Clinical Trials for Adverse Effect: 2 Recruiting

Every trial in this listing is drawn from ClinicalTrials.gov, the federal registry of clinical research operated by the U.S. National Library of Medicine. Each entry on ClinicalTrials.gov is filed by the study sponsor and includes a unique NCT identifier, study design, eligibility criteria, intervention details, sponsor information, sites, and status. TrialFinder reorganizes that public registry data so it is browsable by condition, sponsor, phase, and geography.

Adverse Effect is a relatively narrow research area in this dataset, with 2 trials out of the 7,755 indexed (about 0.03%). Smaller research footprints are common for rare conditions and for areas where standard-of-care therapy is already well established. Eligible patients may need to travel to participating sites. The most common intervention being tested in Adverse Effect trials is CPAP (fixed mode) (device-class), followed by APAP (automatic mode), Oronasal CPAP. Intervention type matters because it shapes what participation looks like — drug studies typically involve scheduled dosing and bloodwork, device trials involve a procedure or implant, and behavioral studies may only require visits and surveys.

Clinical trials are how new therapies, devices, and procedures get tested before the U.S. Food and Drug Administration decides whether to approve them for general use. Federal law requires most U.S.-based interventional trials to be registered on ClinicalTrials.gov, and many international trials are listed voluntarily. That makes the registry the most comprehensive single window into active medical research for Adverse Effect and other conditions.
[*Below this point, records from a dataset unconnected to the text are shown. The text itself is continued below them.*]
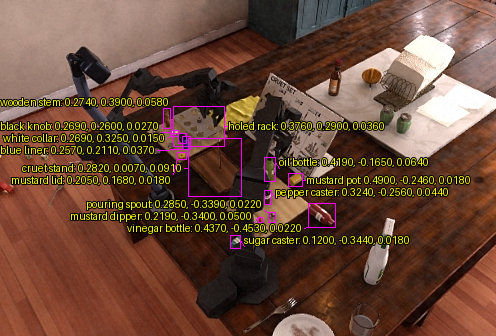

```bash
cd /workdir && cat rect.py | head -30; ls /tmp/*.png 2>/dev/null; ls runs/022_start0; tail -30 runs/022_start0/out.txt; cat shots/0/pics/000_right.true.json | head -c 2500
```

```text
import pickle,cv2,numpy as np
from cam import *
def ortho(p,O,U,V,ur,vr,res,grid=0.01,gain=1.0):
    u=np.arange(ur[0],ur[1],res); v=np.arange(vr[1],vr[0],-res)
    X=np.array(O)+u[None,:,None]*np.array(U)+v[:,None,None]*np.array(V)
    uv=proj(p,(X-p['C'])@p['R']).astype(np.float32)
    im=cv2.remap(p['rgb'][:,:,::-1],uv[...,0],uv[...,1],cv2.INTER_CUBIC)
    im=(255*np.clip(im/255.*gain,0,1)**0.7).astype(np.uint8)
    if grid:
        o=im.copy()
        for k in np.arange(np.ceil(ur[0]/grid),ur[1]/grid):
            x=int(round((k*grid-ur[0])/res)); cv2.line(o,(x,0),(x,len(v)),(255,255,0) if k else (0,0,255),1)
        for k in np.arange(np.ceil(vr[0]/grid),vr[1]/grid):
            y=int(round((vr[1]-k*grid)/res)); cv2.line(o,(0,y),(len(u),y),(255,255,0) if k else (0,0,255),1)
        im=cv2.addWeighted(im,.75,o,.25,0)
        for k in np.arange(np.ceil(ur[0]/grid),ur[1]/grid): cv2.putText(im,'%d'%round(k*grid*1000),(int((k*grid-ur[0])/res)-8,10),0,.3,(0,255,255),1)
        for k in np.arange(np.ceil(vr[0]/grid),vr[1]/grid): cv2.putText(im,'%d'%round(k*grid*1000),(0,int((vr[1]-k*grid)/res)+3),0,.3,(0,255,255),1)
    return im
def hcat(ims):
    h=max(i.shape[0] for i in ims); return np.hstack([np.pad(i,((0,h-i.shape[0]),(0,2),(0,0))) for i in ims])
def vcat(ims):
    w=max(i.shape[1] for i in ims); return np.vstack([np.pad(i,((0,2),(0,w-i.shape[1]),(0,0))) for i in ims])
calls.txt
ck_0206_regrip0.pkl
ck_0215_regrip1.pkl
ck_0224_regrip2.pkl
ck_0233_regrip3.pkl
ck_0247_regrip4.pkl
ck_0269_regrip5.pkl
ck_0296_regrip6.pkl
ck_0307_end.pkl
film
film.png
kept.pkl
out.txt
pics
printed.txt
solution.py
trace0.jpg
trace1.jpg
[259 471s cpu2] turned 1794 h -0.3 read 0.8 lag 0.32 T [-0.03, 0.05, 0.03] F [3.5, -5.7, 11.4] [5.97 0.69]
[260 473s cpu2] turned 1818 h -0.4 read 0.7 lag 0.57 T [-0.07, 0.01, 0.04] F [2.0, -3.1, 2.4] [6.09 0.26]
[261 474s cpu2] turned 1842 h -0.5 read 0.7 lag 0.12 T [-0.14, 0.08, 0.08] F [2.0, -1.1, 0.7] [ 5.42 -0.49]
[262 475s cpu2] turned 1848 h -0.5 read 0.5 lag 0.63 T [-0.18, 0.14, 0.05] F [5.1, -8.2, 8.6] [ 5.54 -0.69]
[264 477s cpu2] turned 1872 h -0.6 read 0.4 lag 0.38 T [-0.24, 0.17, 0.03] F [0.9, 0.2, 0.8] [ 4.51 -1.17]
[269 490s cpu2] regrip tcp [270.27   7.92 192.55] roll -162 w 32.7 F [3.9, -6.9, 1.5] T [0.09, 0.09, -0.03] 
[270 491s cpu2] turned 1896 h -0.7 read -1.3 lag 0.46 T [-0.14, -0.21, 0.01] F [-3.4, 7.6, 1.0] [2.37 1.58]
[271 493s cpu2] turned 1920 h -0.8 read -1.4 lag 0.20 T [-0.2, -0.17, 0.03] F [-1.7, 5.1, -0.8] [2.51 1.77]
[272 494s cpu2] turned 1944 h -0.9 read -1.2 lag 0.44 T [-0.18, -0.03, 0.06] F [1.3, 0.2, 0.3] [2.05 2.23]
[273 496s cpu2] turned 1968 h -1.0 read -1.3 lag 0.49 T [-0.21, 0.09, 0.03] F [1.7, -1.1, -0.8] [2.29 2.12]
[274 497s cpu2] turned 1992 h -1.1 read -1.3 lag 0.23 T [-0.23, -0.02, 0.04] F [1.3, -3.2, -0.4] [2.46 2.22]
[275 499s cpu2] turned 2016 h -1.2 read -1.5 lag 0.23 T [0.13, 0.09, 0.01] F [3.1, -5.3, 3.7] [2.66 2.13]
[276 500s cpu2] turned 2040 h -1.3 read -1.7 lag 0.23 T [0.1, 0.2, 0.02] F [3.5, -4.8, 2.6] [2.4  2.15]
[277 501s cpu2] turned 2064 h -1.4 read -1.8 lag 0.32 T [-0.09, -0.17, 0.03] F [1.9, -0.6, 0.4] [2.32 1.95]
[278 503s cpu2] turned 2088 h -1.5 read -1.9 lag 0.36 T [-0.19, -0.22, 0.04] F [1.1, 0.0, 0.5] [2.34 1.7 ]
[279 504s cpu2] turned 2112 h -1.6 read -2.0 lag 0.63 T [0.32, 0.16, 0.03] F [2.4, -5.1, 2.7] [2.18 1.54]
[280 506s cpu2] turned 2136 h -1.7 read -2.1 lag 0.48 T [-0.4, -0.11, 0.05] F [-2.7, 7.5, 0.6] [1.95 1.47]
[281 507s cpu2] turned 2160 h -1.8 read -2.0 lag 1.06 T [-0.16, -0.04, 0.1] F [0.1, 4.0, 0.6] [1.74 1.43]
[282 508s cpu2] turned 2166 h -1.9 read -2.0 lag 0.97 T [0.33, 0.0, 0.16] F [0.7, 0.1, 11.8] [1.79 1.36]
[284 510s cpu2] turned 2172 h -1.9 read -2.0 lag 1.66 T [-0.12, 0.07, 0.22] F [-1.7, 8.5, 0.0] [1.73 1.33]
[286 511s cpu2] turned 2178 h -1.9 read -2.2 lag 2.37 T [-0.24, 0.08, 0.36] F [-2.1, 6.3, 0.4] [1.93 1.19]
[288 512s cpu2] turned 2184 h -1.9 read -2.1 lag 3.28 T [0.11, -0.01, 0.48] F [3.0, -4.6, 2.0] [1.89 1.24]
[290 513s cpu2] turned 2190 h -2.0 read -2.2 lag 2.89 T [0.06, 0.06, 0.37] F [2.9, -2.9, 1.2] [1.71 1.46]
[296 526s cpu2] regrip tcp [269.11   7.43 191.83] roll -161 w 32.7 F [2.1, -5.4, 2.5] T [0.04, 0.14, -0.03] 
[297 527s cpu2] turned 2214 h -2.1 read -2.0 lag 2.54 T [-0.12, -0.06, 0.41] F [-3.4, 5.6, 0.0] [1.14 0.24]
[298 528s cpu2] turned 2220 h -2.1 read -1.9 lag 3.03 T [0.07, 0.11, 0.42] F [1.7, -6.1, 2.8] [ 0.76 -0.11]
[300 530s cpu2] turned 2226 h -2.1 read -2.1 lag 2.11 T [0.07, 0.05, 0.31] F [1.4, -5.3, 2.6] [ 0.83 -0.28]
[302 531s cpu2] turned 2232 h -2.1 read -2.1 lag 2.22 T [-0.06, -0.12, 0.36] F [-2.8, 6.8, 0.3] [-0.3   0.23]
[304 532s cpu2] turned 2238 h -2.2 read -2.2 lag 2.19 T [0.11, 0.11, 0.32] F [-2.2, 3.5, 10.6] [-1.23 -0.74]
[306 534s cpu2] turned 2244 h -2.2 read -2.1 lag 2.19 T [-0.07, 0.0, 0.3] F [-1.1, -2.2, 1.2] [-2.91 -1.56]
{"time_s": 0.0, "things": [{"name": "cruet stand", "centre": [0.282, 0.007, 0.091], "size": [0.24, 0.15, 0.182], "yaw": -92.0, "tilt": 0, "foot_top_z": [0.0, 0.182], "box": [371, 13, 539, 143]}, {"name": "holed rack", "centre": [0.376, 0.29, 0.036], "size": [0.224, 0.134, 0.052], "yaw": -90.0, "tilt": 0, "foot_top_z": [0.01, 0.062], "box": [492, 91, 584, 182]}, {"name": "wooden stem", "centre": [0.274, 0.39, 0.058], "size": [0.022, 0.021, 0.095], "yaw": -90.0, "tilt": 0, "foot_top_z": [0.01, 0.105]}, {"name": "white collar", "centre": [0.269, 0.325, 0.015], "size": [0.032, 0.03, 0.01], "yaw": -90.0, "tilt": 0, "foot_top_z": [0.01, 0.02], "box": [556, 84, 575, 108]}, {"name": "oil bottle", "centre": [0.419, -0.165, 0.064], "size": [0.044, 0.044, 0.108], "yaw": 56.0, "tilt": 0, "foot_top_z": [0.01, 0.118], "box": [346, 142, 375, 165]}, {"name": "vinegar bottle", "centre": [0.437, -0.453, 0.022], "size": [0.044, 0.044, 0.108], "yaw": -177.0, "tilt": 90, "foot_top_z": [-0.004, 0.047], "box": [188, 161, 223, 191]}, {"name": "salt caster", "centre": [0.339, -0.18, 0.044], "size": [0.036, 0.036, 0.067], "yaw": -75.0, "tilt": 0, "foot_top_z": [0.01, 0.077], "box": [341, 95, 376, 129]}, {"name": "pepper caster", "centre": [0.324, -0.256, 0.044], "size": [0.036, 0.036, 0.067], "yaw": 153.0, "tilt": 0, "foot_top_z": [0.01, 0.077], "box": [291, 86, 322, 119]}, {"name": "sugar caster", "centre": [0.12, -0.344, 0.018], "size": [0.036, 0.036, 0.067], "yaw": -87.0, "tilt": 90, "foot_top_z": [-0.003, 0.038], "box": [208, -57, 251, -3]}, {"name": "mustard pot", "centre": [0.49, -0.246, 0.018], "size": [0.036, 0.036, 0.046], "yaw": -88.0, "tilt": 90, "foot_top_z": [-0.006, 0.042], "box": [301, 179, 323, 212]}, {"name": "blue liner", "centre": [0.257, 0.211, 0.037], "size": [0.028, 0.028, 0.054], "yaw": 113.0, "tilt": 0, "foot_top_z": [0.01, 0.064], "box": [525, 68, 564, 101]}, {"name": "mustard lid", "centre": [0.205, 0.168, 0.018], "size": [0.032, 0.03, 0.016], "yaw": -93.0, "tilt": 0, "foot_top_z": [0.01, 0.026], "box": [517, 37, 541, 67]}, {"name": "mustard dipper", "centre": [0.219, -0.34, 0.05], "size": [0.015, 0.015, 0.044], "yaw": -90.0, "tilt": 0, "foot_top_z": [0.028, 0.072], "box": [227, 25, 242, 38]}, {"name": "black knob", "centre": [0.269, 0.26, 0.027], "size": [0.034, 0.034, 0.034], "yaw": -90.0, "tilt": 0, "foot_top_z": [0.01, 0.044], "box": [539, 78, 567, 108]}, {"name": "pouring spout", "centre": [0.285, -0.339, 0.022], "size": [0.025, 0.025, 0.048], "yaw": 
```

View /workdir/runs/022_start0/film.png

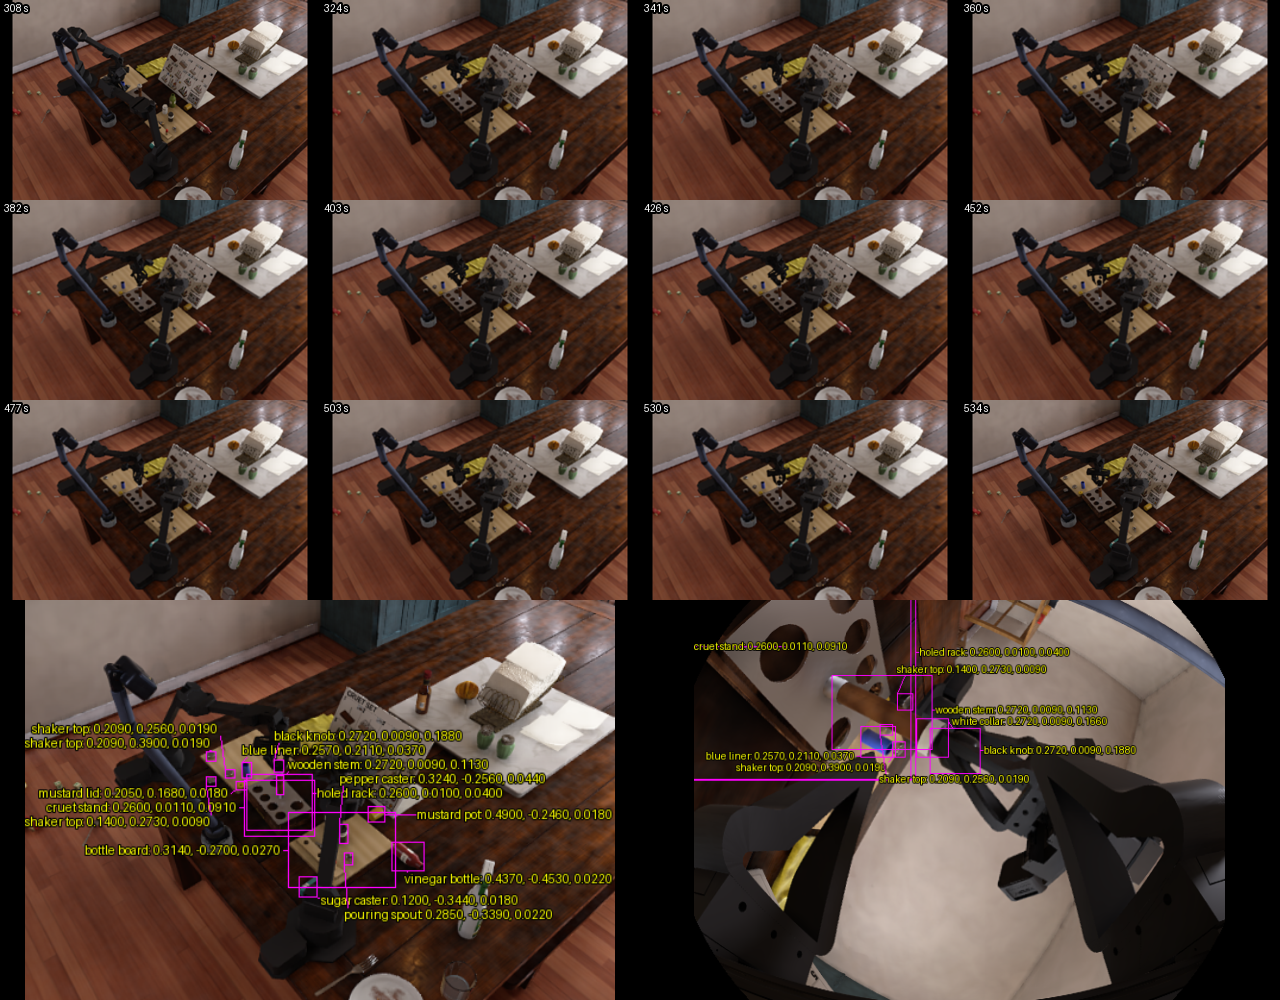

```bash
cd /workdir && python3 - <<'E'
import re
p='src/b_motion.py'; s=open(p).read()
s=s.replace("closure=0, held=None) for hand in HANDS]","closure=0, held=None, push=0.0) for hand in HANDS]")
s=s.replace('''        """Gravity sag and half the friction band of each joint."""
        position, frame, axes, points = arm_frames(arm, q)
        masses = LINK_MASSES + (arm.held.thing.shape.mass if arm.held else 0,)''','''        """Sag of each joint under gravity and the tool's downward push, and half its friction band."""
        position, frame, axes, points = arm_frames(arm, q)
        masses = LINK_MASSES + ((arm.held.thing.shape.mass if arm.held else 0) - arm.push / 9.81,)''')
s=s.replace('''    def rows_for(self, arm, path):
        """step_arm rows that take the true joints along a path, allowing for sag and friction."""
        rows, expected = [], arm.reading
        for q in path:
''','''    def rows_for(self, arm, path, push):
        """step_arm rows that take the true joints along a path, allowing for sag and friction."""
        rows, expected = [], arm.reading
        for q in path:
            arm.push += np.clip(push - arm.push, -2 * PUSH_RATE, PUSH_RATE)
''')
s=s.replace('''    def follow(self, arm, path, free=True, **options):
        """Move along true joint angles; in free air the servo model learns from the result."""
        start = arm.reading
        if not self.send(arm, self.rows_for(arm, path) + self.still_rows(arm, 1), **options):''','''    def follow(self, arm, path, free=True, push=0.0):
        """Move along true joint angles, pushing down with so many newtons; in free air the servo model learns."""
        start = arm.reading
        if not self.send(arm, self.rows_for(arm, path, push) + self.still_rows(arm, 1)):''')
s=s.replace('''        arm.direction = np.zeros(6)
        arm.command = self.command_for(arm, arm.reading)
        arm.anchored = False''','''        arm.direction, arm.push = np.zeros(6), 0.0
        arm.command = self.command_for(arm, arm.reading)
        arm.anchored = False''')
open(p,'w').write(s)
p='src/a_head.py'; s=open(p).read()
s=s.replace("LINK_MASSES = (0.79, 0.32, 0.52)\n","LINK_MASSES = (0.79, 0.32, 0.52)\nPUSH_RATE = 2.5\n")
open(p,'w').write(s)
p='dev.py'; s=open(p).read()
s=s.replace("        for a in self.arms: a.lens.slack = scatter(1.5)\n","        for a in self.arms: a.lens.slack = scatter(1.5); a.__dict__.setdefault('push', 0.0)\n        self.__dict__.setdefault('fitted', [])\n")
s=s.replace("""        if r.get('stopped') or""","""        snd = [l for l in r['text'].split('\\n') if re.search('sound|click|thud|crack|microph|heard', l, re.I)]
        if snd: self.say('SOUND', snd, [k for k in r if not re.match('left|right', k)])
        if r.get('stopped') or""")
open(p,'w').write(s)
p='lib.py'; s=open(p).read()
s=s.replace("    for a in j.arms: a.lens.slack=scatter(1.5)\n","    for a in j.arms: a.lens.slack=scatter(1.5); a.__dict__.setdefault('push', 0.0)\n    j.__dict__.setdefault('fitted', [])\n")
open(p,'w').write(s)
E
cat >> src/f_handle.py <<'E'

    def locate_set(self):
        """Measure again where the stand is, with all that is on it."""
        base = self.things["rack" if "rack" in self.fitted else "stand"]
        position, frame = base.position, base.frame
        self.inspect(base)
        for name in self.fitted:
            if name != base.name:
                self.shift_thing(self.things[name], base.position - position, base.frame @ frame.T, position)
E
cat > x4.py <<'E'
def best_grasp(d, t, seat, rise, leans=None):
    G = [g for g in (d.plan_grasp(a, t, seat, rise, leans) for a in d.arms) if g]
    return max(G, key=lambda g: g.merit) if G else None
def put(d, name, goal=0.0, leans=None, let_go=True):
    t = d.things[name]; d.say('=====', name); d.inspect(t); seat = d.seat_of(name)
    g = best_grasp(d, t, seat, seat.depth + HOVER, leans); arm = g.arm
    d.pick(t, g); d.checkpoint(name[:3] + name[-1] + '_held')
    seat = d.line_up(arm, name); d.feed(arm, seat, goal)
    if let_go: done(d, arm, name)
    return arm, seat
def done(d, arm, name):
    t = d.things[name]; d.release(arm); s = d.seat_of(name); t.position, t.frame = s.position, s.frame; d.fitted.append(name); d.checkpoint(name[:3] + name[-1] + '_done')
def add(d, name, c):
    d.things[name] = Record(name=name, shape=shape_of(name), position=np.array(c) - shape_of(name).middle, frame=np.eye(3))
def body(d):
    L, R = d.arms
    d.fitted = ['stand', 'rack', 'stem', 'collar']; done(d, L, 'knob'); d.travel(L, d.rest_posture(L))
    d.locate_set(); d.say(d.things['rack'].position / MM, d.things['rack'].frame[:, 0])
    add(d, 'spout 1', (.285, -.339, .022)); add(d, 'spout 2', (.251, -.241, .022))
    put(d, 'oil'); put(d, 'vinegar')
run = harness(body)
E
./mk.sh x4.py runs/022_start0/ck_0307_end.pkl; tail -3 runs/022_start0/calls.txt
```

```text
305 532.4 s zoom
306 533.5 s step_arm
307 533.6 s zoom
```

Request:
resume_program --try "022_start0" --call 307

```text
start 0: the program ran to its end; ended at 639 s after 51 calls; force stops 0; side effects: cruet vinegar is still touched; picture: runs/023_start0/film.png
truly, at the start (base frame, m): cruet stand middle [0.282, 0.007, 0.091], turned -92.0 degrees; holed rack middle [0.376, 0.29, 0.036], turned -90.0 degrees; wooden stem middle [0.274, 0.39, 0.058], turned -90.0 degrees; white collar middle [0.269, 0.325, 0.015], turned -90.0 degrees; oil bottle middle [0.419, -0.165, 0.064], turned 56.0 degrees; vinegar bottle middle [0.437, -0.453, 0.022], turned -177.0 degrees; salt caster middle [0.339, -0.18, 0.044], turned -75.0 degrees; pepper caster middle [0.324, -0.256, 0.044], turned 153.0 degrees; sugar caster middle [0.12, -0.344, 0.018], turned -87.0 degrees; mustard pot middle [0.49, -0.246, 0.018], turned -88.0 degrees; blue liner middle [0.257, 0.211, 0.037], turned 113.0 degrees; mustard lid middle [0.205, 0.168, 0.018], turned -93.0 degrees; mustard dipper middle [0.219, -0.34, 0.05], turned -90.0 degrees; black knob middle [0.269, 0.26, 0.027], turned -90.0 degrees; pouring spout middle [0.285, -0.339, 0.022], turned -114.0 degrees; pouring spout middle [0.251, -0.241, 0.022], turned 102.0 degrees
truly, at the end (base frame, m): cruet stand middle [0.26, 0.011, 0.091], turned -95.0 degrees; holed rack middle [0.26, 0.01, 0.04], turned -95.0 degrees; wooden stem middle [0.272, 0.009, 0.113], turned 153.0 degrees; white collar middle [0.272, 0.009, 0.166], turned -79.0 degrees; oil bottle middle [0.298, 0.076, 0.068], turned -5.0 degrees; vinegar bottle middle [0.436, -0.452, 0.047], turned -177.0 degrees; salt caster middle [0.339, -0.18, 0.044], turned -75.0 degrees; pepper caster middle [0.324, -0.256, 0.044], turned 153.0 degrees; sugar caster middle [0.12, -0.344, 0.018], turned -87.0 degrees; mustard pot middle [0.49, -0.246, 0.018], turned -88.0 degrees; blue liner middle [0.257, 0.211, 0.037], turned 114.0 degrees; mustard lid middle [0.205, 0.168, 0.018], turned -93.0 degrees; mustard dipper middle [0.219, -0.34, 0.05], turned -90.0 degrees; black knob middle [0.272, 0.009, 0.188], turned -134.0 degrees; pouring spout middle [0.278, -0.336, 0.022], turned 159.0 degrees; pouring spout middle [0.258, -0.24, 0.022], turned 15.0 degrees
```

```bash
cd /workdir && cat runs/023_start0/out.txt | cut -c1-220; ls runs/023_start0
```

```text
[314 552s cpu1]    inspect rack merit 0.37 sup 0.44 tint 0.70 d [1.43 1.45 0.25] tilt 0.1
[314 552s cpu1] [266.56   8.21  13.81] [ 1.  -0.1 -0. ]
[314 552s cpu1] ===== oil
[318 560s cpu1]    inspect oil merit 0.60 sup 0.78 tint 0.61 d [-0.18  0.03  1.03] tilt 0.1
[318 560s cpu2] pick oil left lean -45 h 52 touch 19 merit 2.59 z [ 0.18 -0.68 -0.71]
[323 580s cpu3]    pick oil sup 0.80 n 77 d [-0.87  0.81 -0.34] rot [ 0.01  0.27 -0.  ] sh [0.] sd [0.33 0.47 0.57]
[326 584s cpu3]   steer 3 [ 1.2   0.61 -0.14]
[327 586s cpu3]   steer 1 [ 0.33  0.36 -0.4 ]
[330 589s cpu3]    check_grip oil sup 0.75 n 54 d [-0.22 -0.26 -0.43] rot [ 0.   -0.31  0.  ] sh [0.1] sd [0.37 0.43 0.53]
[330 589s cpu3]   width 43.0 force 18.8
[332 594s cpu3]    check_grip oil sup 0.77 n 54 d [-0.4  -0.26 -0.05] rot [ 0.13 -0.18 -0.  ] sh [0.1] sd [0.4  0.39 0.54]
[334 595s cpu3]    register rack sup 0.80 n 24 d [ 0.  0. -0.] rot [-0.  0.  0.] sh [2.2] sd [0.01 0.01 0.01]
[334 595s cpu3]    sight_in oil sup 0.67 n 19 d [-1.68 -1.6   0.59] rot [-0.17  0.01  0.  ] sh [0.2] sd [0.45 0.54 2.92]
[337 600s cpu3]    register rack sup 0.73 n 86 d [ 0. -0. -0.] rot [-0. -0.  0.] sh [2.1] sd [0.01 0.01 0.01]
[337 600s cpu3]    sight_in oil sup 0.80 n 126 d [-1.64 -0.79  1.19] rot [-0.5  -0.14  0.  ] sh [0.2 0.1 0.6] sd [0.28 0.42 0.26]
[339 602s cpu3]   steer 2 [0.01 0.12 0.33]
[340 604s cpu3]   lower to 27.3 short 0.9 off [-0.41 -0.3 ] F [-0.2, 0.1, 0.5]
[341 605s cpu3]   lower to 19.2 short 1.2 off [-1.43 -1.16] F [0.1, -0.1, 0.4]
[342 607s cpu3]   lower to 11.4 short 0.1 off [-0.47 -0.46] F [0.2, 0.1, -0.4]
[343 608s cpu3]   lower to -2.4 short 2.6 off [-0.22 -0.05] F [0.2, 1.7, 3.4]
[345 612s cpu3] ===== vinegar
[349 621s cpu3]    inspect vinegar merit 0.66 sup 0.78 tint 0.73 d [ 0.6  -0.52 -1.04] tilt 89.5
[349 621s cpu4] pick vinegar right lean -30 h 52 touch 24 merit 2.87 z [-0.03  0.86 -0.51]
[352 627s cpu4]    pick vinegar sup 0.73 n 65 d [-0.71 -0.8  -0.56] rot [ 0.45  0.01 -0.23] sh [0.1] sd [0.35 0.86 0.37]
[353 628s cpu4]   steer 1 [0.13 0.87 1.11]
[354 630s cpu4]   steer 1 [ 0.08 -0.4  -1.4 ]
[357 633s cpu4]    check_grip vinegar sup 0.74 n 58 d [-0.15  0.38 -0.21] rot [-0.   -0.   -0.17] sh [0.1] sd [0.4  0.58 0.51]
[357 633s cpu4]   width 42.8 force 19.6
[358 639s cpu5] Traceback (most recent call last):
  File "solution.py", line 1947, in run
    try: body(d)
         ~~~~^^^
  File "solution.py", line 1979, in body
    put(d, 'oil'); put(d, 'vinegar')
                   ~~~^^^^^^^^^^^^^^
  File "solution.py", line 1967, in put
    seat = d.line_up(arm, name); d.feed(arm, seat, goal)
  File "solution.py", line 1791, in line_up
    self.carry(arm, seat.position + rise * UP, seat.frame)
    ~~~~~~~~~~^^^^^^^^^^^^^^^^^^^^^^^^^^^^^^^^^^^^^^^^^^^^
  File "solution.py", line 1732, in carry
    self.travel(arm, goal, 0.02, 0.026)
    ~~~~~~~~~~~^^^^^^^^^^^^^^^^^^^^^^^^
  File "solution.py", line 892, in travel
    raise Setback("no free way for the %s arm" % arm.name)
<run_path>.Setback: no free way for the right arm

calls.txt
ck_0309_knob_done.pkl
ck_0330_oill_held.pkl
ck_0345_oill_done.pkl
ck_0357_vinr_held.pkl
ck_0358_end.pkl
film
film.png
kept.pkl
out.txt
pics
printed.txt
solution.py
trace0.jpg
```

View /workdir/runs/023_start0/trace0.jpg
Adverse Effect research is led primarily by academic medical centers — roughly 100% of listed sponsors are universities, teaching hospitals, or research institutes. Industry funds about 0% of trials, with the remainder backed by government science agencies. That mix often signals investigator-initiated research and earlier-stage science rather than late-stage commercial development.

The sponsor matters because it shapes how a trial is designed and run. Industry-sponsored studies are usually tightly protocoled and tied to a regulatory submission. Academic studies often investigate questions a commercial sponsor would not, including comparisons between existing therapies, mechanism-of-disease research, and approaches for patient subgroups too small to be commercially attractive. Government-funded research, including programs run by the National Institutes of Health, frequently focuses on public-health priorities, prevention, and long-term outcomes.

Studies tagged "Not Applicable" are most often observational research, behavioral studies, or device evaluations that do not fit the traditional drug-trial phase framework.

Almost every listed Adverse Effect trial in this dataset is currently recruiting — 2 of 2 studies are actively seeking participants. That high active rate reflects the dataset's focus on enrollment-open studies and means there are real, near-term opportunities for eligible patients to take part.

The development phase tells you what question a trial is asking. Early-phase studies (Phase 1 and Early Phase 1) are about safety and dosing. Phase 2 studies look for an efficacy signal. Phase 3 studies generate the evidence regulators use to decide whether a therapy is approved for general clinical use. Phase 4 studies happen after approval and look at long-term outcomes in real-world settings. Trials labeled "Not Applicable" are typically observational or device studies that do not fit the drug-trial framework.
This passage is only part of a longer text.